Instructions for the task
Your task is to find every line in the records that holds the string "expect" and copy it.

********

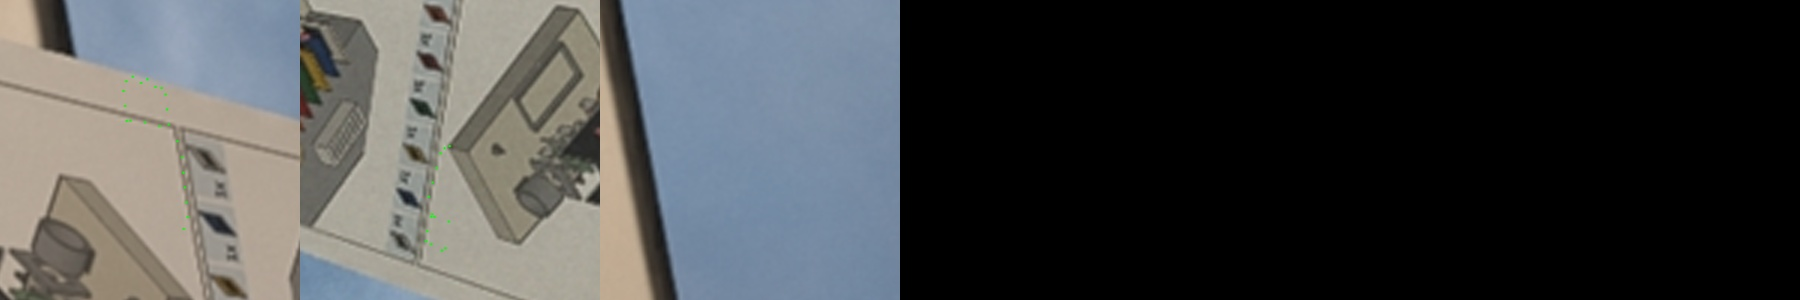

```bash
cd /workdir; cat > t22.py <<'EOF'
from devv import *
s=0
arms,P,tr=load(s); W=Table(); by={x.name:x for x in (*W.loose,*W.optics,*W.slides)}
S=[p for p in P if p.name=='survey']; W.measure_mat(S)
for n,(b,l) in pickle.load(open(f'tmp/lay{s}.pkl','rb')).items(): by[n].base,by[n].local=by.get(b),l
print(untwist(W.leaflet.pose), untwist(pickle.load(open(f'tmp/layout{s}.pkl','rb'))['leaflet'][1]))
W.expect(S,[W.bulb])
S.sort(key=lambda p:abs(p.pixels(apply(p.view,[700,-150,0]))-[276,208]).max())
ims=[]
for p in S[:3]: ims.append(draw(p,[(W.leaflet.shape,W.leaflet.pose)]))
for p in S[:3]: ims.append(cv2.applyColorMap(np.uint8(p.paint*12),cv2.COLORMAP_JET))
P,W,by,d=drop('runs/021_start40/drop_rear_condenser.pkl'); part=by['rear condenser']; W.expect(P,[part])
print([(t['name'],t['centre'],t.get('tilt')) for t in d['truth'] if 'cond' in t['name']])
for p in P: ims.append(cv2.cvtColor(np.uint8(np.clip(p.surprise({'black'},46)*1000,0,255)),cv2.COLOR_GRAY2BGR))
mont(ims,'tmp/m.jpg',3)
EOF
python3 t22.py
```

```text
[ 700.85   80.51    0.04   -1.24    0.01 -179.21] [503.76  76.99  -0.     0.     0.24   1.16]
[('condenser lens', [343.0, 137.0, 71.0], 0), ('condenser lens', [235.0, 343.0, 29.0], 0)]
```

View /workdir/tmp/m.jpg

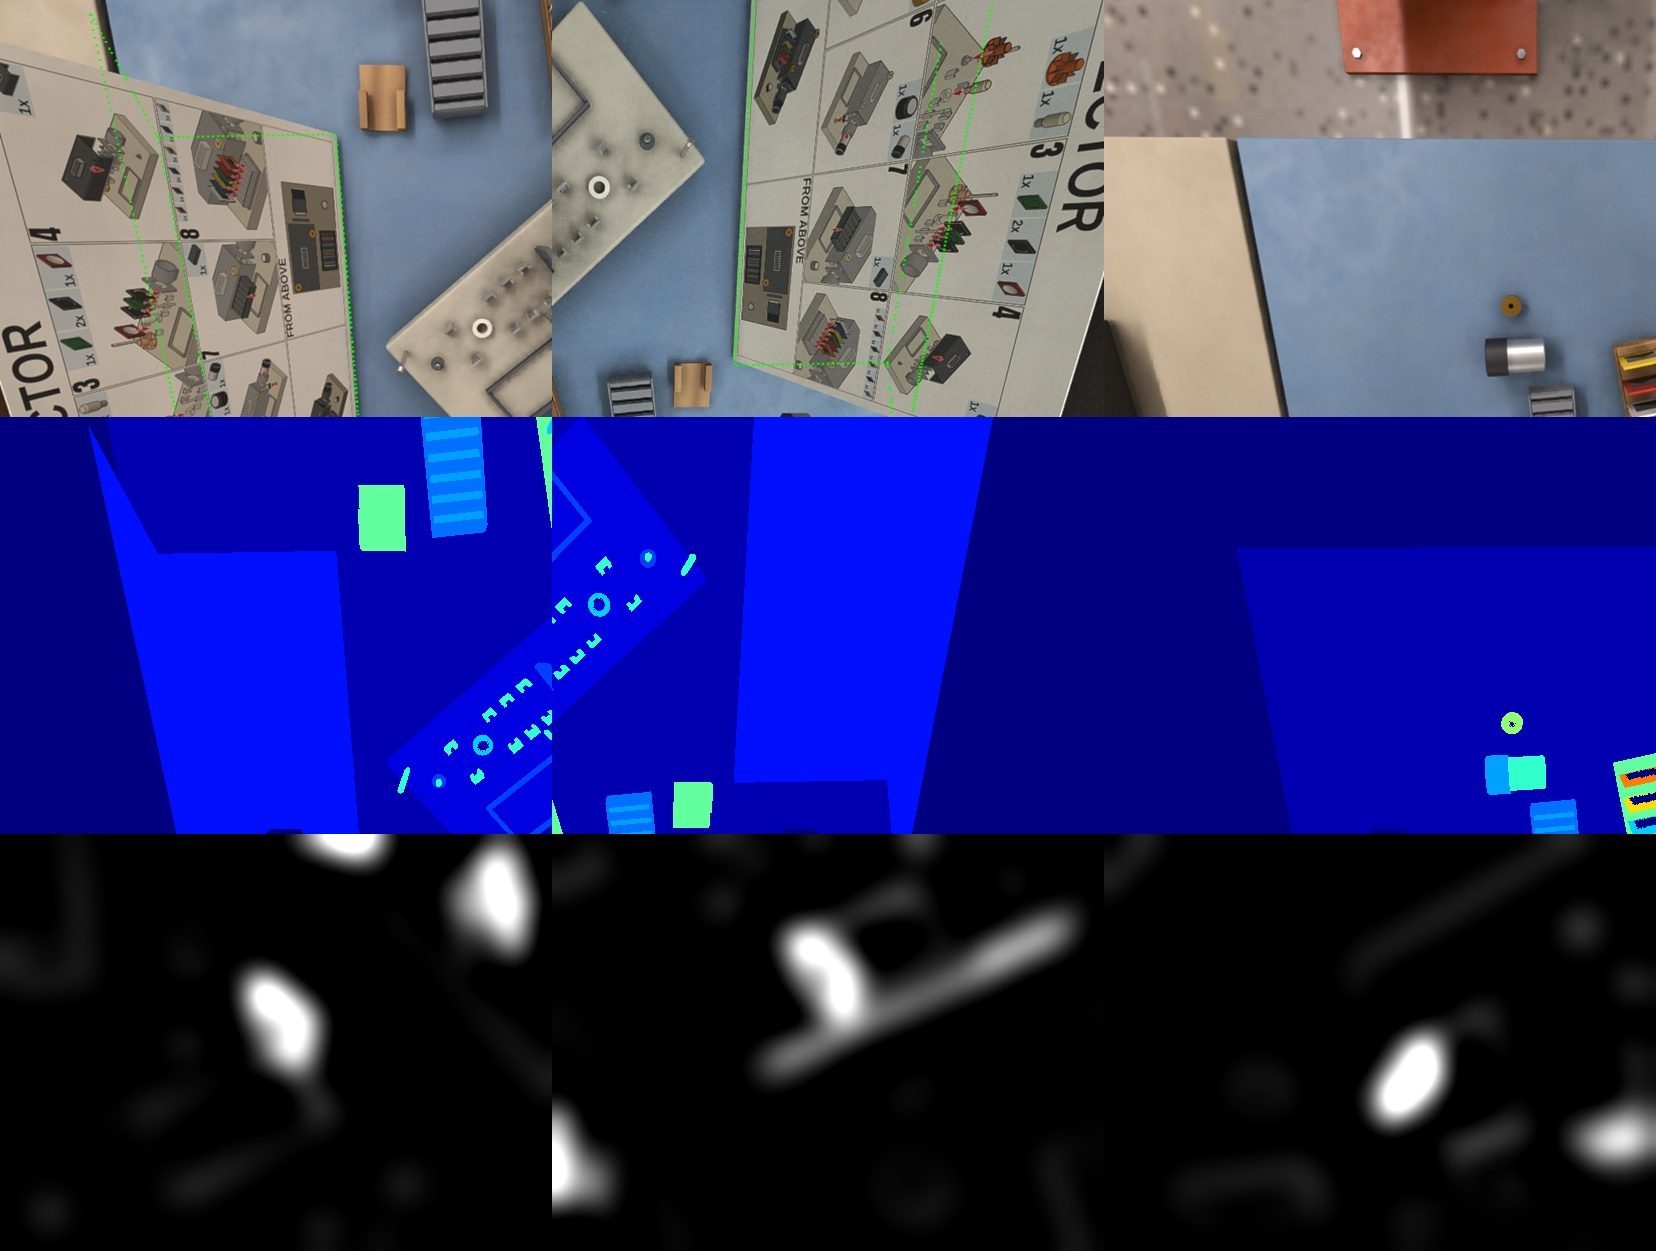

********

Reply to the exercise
W.expect(S,[W.bulb])
P,W,by,d=drop('runs/021_start40/drop_rear_condenser.pkl'); part=by['rear condenser']; W.expect(P,[part])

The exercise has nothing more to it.